In der Debatte über Ökologie hat die sorgfältige Achtsamkeit ein besonderes Gewicht erlangt, und in der Erd-Charta nimmt sie einen zentralen Platz ein. Im neuen Diskurs ist die Sorge für die Umwelt, für die knappen Ressourcen, für die Natur und für die Erde zu einem Muss geworden. Schließlich wurde Sorge als essentiell für das Verständnis des menschlichen Seins gesehen, wie Martin Heidegger in „Sein und Zeit“ schrieb und so mit der Tradition aufräumte, die auf die Griechen, Römer und die frühen christlichen Denken wie dem Hl. Paulus und dem Hl. Augustinus zurückgeht.

Darüber hinaus hat sich gezeigt, dass die Kategorie der Sorge gerade in Krisen-zeiten an Wichtigkeit gewinnt. Sie bewahrt die Krisen davor, sich in verhängnisvolle Tragödien zu verwandeln.

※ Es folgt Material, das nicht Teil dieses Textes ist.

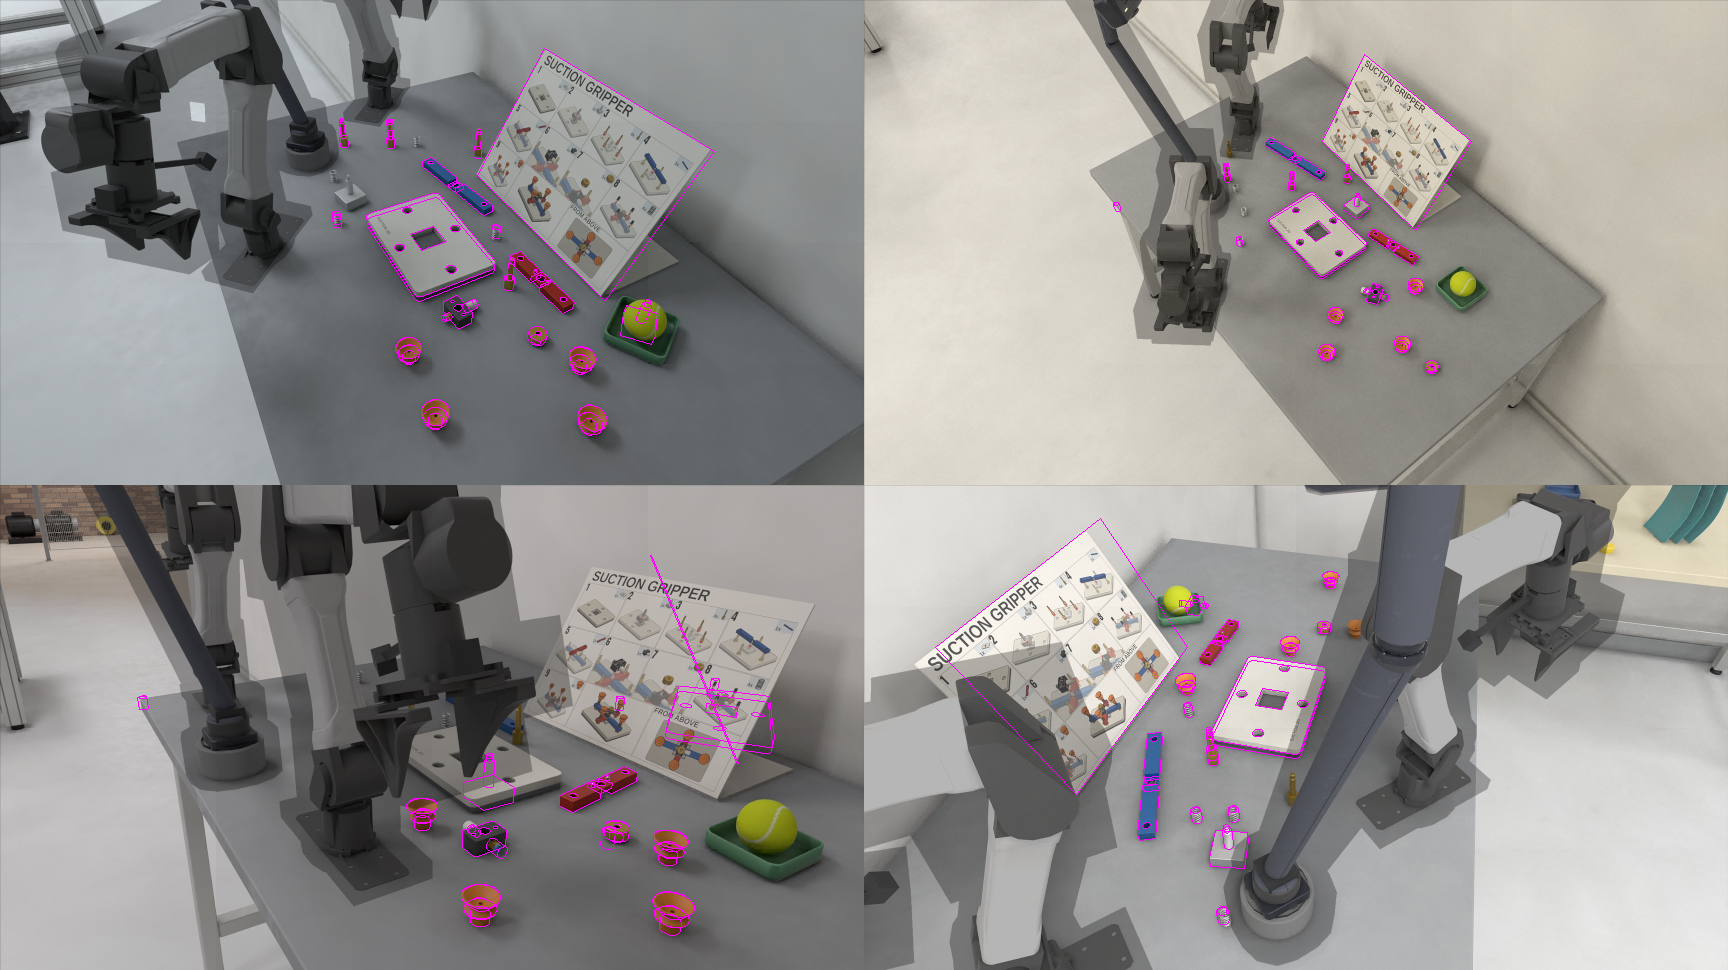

Der Erste Weltkrieg (1914-1918), der zwischen christlichen Staaten ausgetragen wurde, zerstörte den illusorischen Glamour des Viktorianischen Zeitalters und erzeugte eine tiefe metaphysische Hilflosigkeit. Es war in jener Zeit, dass Martin Heidegger (1889-1976) sein geniales Werk „Sein und Zeit“ (1927) schrieb, dessen zentralen Kapitel (§ 39-44) der Sorge als der Ontologie des menschlichen Seins gewidmet sind.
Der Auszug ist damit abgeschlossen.